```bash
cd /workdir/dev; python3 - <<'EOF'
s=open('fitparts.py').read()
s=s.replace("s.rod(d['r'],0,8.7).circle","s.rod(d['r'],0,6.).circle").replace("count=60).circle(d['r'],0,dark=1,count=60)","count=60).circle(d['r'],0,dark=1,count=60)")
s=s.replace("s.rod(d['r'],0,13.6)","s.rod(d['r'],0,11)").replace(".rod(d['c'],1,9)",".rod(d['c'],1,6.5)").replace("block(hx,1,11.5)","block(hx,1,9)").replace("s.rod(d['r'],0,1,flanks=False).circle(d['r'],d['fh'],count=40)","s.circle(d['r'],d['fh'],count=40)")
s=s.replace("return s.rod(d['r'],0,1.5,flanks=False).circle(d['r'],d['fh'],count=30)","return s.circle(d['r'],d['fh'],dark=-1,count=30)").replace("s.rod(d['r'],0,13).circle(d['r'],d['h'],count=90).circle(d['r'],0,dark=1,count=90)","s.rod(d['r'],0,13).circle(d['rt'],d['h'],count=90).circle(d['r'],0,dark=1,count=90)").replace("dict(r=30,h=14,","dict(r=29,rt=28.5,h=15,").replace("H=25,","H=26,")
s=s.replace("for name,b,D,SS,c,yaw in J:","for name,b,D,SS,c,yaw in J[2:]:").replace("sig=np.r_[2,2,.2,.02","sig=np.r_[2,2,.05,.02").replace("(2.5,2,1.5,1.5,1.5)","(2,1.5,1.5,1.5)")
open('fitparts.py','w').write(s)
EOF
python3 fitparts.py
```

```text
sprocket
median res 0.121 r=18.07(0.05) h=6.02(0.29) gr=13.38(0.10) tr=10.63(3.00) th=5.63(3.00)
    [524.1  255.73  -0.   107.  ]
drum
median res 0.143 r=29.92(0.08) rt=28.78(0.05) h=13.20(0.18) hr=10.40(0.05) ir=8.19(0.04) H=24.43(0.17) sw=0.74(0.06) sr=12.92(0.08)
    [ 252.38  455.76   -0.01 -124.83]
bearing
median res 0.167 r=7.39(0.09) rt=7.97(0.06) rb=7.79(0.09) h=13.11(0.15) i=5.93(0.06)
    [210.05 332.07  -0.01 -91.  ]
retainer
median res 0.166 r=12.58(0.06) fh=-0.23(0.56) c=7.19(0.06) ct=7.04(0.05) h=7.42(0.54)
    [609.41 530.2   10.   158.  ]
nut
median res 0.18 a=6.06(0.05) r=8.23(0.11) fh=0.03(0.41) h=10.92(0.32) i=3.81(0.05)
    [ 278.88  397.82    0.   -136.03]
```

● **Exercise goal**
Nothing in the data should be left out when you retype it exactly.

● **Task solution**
```bash
cd /workdir/dev; python3 - <<'EOF'
s=open('fitparts.py').read()
s=s.replace("s.rod(d['r'],0,8.7).circle","s.rod(d['r'],0,6.).circle").replace("count=60).circle(d['r'],0,dark=1,count=60)","count=60).circle(d['r'],0,dark=1,count=60)")
s=s.replace("s.rod(d['r'],0,13.6)","s.rod(d['r'],0,11)").replace(".rod(d['c'],1,9)",".rod(d['c'],1,6.5)").replace("block(hx,1,11.5)","block(hx,1,9)").replace("s.rod(d['r'],0,1,flanks=False).circle(d['r'],d['fh'],count=40)","s.circle(d['r'],d['fh'],count=40)")
s=s.replace("return s.rod(d['r'],0,1.5,flanks=False).circle(d['r'],d['fh'],count=30)","return s.circle(d['r'],d['fh'],dark=-1,count=30)").replace("s.rod(d['r'],0,13).circle(d['r'],d['h'],count=90).circle(d['r'],0,dark=1,count=90)","s.rod(d['r'],0,13).circle(d['rt'],d['h'],count=90).circle(d['r'],0,dark=1,count=90)").replace("dict(r=30,h=14,","dict(r=29,rt=28.5,h=15,").replace("H=25,","H=26,")
s=s.replace("for name,b,D,SS,c,yaw in J:","for name,b,D,SS,c,yaw in J[2:]:").replace("sig=np.r_[2,2,.2,.02","sig=np.r_[2,2,.05,.02").replace("(2.5,2,1.5,1.5,1.5)","(2,1.5,1.5,1.5)")
open('fitparts.py','w').write(s)
EOF
python3 fitparts.py
```

```text
sprocket
median res 0.121 r=18.07(0.05) h=6.02(0.29) gr=13.38(0.10) tr=10.63(3.00) th=5.63(3.00)
    [524.1  255.73  -0.   107.  ]
drum
median res 0.143 r=29.92(0.08) rt=28.78(0.05) h=13.20(0.18) hr=10.40(0.05) ir=8.19(0.04) H=24.43(0.17) sw=0.74(0.06) sr=12.92(0.08)
    [ 252.38  455.76   -0.01 -124.83]
bearing
median res 0.167 r=7.39(0.09) rt=7.97(0.06) rb=7.79(0.09) h=13.11(0.15) i=5.93(0.06)
    [210.05 332.07  -0.01 -91.  ]
retainer
median res 0.166 r=12.58(0.06) fh=-0.23(0.56) c=7.19(0.06) ct=7.04(0.05) h=7.42(0.54)
    [609.41 530.2   10.   158.  ]
nut
median res 0.18 a=6.06(0.05) r=8.23(0.11) fh=0.03(0.41) h=10.92(0.32) i=3.81(0.05)
    [ 278.88  397.82    0.   -136.03]
```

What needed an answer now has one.